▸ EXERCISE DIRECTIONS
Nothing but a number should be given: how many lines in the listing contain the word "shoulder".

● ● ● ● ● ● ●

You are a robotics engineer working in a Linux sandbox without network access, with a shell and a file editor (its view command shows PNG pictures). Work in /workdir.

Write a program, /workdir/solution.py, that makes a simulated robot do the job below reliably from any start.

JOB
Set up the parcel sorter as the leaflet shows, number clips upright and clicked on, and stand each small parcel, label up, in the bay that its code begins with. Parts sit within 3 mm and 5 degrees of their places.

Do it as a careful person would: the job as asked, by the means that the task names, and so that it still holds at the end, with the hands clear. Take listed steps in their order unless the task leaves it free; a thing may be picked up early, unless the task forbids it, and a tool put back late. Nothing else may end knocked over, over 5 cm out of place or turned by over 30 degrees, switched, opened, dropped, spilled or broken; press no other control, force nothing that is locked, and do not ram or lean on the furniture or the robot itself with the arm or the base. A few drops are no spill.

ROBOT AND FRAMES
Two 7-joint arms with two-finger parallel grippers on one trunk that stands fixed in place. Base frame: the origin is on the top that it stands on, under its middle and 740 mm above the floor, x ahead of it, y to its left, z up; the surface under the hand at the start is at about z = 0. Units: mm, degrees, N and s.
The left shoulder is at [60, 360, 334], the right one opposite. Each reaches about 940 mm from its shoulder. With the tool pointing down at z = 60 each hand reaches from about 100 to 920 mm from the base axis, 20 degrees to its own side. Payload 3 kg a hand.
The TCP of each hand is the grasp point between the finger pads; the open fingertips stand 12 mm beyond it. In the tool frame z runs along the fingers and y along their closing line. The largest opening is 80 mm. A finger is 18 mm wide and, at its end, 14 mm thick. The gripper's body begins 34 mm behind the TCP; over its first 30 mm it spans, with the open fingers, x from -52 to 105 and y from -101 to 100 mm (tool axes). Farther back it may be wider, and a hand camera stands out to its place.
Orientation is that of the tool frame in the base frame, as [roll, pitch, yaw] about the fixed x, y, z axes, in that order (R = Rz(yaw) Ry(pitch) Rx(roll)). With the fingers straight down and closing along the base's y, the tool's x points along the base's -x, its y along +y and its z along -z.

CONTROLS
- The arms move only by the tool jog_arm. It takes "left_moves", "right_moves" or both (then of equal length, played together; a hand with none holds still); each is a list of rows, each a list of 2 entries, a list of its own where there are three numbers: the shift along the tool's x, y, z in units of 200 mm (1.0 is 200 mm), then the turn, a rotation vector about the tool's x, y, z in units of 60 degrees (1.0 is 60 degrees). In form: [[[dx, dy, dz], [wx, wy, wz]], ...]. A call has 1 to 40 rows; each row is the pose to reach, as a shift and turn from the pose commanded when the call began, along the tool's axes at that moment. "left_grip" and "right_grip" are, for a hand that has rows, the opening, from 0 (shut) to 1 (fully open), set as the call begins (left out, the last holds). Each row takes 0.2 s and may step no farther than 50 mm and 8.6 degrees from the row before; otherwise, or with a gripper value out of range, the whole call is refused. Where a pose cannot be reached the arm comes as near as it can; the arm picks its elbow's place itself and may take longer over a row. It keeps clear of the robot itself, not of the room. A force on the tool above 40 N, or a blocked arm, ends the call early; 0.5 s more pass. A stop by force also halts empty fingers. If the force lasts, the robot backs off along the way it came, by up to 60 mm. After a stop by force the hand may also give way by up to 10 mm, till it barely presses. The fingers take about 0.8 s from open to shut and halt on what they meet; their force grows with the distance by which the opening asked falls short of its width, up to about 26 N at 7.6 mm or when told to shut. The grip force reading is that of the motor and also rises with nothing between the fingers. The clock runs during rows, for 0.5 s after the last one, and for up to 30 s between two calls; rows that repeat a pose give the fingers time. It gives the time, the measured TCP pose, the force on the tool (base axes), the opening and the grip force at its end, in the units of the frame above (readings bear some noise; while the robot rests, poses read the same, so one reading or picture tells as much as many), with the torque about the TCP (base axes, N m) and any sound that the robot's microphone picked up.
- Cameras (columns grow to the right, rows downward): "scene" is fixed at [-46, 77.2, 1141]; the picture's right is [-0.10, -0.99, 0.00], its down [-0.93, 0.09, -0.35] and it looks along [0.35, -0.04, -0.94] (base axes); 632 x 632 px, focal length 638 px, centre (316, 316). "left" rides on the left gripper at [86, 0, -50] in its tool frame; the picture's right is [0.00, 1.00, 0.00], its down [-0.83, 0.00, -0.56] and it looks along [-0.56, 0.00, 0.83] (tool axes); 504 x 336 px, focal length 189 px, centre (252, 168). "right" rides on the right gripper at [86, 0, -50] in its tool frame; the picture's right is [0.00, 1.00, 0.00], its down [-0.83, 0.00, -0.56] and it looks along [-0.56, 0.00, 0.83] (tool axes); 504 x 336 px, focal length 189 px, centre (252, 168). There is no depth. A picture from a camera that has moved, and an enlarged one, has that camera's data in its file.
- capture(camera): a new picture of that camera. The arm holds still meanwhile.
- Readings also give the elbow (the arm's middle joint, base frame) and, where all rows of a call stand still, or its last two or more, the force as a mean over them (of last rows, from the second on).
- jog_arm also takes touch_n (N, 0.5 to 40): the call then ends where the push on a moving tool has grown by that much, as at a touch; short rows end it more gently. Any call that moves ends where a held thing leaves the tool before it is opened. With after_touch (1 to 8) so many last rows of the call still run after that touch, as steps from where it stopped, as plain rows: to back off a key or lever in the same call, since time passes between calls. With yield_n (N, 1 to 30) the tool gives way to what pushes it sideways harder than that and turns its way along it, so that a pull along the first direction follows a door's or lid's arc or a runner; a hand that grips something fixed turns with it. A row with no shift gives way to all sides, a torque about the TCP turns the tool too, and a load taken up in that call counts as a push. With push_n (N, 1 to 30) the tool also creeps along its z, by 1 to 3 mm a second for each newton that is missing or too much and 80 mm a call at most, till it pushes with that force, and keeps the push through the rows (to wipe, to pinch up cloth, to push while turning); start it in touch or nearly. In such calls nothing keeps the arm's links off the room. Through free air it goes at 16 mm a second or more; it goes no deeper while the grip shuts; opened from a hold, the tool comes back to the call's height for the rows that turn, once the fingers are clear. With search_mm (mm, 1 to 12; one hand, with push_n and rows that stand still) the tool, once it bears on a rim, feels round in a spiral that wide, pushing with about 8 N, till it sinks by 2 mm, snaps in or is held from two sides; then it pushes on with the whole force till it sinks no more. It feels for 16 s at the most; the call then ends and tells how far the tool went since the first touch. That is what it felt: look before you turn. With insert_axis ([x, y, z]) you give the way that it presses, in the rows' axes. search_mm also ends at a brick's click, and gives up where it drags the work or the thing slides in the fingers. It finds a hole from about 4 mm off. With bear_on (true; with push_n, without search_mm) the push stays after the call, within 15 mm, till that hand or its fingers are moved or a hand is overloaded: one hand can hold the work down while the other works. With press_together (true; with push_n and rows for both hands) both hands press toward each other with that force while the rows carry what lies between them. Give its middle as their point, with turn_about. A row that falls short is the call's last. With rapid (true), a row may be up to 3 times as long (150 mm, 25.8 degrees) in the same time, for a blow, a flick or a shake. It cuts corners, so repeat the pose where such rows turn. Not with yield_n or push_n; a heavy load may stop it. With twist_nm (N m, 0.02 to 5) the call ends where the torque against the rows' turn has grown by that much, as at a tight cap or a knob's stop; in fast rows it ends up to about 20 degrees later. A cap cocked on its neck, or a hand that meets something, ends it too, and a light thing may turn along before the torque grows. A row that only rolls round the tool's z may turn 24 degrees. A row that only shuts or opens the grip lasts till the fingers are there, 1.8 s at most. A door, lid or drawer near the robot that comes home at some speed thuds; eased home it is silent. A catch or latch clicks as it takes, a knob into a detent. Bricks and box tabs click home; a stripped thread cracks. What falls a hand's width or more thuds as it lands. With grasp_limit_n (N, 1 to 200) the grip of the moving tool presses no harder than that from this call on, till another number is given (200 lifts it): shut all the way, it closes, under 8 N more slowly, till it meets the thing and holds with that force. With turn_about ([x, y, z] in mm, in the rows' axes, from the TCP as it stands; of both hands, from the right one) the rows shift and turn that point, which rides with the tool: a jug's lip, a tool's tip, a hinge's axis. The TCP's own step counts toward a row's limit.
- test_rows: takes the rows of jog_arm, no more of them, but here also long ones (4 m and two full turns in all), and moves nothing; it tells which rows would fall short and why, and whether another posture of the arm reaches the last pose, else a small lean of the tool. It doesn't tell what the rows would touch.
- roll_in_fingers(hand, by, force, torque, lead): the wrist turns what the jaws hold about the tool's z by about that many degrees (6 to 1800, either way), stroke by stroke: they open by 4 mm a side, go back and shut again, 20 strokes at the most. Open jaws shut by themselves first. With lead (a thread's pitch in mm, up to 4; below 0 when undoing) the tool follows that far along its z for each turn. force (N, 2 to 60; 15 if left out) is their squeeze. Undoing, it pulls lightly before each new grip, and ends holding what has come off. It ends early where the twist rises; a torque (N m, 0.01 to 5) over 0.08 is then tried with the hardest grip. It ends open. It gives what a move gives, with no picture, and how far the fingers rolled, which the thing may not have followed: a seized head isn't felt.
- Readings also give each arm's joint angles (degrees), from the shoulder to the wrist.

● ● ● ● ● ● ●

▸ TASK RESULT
2